Nella Roma imperiale (Claudio imperatore) una specie di misteriosa caccia al tesoro nata quasi come un scommessa, un gioco da ragazzi, ha avuto un tale imprevedibile successo da coinvolgere tutti i cittadini. Insomma da giorni ormai tutta Roma che si tratti di ragazzi, servi, plebei, malviventi della Suburra , o addirittura quella che conta: ricche dame patrizie, cavalieri e membri del senato, sono caduti vittime nell’incantesimo e si mettono in gara per risolvere gli indovinelli e seguire la pista. Più in particolare un ragazzone sveglio ma pasticcione, un famosissimo campione di trigono, una donna affascinante ma dal carattere impossibile, i membri di una banda di Galli che imperversa nella Suburra, un equivoco segnapunti, tre plebee che devono sbarcare il lunario e un giovane straniero che, stranamente, sembra il senatore Publio Aurelio Stazio da giovane. E poi tante voci girano, ingigantendosi. Si favoleggia di un milionario premio destinato a chi sarà il fortunato vincitore. A Roma è diventato l’argomento del giorno e Pomponia, la rotonda matrona, la più informata di Roma (leggasi pettegola) buona amica e spalla del nostro ricchissimo senatore, è già pronta all’alba, impegnata alla spasimo nella competizione con la sua più agguerrita rivale Domitilla, per andare a scovare un nuovo indizio, presso la statua di Cornelia nel Portico di Ottavia. Ma stavolta niente facile indovinello e invece dietro alla statua, trova un mano mozzata con un anello al dito, un indizio talmente agghiacciante, che la procace matrona stramazza al suolo. Ciò nondimeno, non appena riprende i sensi, corre in cerca di sostegno e aiuto dall’amico senatore, Publio Aurelio Stazio.

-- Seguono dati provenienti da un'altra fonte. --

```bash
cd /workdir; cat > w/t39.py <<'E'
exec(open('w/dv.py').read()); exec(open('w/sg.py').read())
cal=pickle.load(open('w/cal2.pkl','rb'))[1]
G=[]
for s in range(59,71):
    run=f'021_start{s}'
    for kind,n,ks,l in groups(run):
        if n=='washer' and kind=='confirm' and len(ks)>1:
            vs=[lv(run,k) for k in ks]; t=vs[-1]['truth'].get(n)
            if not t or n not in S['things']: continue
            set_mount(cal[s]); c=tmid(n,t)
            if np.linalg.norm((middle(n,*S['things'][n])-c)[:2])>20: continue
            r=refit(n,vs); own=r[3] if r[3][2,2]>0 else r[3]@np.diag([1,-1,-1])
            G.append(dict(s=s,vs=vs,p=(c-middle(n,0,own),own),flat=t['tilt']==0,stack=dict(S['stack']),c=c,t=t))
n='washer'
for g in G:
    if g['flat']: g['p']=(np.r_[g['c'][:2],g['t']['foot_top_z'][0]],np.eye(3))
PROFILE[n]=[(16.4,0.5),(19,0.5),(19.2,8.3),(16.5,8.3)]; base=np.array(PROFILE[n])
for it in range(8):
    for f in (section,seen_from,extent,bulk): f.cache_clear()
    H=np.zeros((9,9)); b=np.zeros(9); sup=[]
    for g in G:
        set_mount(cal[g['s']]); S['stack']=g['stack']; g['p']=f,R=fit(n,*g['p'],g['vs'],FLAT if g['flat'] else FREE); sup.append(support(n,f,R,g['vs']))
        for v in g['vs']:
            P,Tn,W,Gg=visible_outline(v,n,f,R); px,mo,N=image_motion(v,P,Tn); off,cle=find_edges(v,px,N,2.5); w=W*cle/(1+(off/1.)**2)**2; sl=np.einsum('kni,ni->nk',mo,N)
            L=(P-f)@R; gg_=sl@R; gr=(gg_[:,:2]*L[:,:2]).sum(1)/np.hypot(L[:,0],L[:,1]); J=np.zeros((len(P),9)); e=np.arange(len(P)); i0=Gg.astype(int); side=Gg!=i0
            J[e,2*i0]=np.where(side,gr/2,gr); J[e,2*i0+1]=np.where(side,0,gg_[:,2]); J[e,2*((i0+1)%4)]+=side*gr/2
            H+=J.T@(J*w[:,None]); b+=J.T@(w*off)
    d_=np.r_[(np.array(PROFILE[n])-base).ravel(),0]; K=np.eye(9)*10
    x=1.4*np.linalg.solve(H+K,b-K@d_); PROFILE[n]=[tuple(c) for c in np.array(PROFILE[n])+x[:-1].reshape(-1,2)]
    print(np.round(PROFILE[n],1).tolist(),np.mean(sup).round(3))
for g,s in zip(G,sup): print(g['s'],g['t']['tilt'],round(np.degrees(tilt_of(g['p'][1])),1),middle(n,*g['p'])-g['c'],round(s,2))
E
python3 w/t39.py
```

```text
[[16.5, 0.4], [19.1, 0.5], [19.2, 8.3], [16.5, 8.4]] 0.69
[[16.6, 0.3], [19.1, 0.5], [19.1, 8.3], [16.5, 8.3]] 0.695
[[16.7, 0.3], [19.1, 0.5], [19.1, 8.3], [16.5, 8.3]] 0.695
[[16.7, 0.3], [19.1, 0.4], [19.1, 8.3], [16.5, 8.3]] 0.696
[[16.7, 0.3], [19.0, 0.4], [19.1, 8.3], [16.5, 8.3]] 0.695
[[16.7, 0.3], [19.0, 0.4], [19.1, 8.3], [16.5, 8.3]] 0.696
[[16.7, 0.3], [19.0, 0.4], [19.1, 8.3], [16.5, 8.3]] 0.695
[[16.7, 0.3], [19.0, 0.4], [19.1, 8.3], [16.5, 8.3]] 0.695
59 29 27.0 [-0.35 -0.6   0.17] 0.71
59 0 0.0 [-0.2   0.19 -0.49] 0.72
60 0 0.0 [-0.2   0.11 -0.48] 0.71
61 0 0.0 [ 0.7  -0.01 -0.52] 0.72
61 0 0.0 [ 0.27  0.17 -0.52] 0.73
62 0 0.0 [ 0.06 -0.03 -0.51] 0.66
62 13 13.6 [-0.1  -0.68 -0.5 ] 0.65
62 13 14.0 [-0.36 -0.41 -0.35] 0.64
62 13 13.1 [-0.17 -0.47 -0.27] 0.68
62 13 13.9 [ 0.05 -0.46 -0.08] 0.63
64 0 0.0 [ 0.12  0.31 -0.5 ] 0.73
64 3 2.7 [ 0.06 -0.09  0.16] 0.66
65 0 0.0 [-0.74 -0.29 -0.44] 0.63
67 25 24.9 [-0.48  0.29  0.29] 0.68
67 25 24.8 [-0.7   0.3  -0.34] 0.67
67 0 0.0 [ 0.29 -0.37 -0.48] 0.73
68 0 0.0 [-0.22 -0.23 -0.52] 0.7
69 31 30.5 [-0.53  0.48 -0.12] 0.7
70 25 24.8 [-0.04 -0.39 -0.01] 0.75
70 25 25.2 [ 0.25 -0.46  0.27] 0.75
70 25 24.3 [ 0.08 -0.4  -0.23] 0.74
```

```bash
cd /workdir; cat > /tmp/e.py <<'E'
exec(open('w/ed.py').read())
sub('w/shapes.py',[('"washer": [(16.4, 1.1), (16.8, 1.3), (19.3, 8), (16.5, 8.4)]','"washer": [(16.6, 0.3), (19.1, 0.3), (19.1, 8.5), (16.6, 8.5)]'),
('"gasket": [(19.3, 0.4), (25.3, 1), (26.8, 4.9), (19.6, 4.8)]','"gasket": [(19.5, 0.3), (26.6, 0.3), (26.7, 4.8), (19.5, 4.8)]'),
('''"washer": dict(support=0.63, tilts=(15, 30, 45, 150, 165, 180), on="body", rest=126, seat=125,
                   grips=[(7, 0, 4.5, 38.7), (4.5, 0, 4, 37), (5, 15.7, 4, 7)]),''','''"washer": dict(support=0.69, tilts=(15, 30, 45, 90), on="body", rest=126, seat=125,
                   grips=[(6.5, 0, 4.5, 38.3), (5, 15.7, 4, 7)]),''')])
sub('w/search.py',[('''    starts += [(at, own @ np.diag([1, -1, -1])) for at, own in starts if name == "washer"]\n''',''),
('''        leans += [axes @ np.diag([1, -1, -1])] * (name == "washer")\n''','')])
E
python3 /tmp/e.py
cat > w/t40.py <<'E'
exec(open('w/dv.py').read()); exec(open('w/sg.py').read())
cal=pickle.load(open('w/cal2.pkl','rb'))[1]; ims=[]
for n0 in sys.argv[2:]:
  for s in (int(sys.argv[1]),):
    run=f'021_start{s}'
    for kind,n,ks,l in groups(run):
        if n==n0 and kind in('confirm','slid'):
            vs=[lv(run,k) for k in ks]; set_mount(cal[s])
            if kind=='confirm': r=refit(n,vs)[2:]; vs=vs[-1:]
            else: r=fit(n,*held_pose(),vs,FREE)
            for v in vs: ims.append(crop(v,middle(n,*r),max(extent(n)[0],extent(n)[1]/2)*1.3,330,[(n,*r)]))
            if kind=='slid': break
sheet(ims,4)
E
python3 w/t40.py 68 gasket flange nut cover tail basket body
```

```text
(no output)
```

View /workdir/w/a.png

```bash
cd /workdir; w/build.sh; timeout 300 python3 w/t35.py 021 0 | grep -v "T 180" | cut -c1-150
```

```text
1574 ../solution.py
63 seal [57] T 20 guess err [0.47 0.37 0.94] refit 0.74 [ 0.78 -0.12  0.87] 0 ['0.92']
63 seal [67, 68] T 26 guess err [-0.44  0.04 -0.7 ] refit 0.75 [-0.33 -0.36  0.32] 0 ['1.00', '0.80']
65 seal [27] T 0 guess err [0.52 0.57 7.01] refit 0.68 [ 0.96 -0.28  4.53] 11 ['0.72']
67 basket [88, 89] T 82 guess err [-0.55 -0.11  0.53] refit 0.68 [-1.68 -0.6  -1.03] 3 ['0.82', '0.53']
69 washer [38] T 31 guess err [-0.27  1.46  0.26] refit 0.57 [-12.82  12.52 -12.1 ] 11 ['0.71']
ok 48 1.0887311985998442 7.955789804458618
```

Perché all’improvviso la caccia al tesoro da innocuo passatempo si è trasformato in un gioco di morte? Aurelio Stazio decide che bisogna intervenire al più presto e, ricuperato il macabro reperto, chiede lumi al suo medico e protetto Ipparco di Cesarea, acuto precursore dei moderni anatomopatologi. Ipparco infatti, pur con solo quella a disposizione, riesce a dirgli che si tratta della mano di un ragazzo, che probabilmente lavorava in una follonica (lavanderia), ma che era già morto quando gliel’avevano mozzata.
La solita composita e variegata ambientazione e le caratteristiche e le abitudini della romana umanità dell’epoca, comprese le colorite rappresentazioni di vivande e cene sopraffine, sono ben ricostruite senza mai appesantire la narrazione e descritte da Danila Comastri stuzzicando il lettore con il suo impareggiabile humour. Ma, mentre Aurelio si dedica a far luce sugli enigmi, spalleggiato dal solito stuolo di famigli collaboratori molto bene retribuiti (o che si retribuiscono da soli: quali l’astuto liberto, Castore, il fido insomma? amministratore Paride), lo sconosciuto ideatore o sono due? della caccia al tesoro alza ancora la posta in gioco e comincia a lasciare dietro di se una scia di cadaveri. I ragazzi morti diventano tre e non basta… Il numero si ripete, eh già! Ci sono tre donne poverissime, tre abbienti fratellastri, i Suri. Il senatore si scervella anche sul mistero del suo quasi sosia che pare ricomparire dappertutto. Un altro indovinello? Poco male, perché tanto ormai Publio Aurelio Stazio deve affrontare e risolvere l’enigma del perfido gioco di morte. Riuscirà a farcela anche stavolta? Con Ludus in fabula Mondadori riporta nelle librerie il famoso personaggio creato da Danila Comastri Montanari, il senatore Publio Aurelio Stazio con la suo nuova colta, frizzante e vivacissima indagine poliziesca, molto poco giallo classico tradizionale e che si legge in un lampo. Molto intrigante la caccia al tesoro e tutto il bailamme del corollario.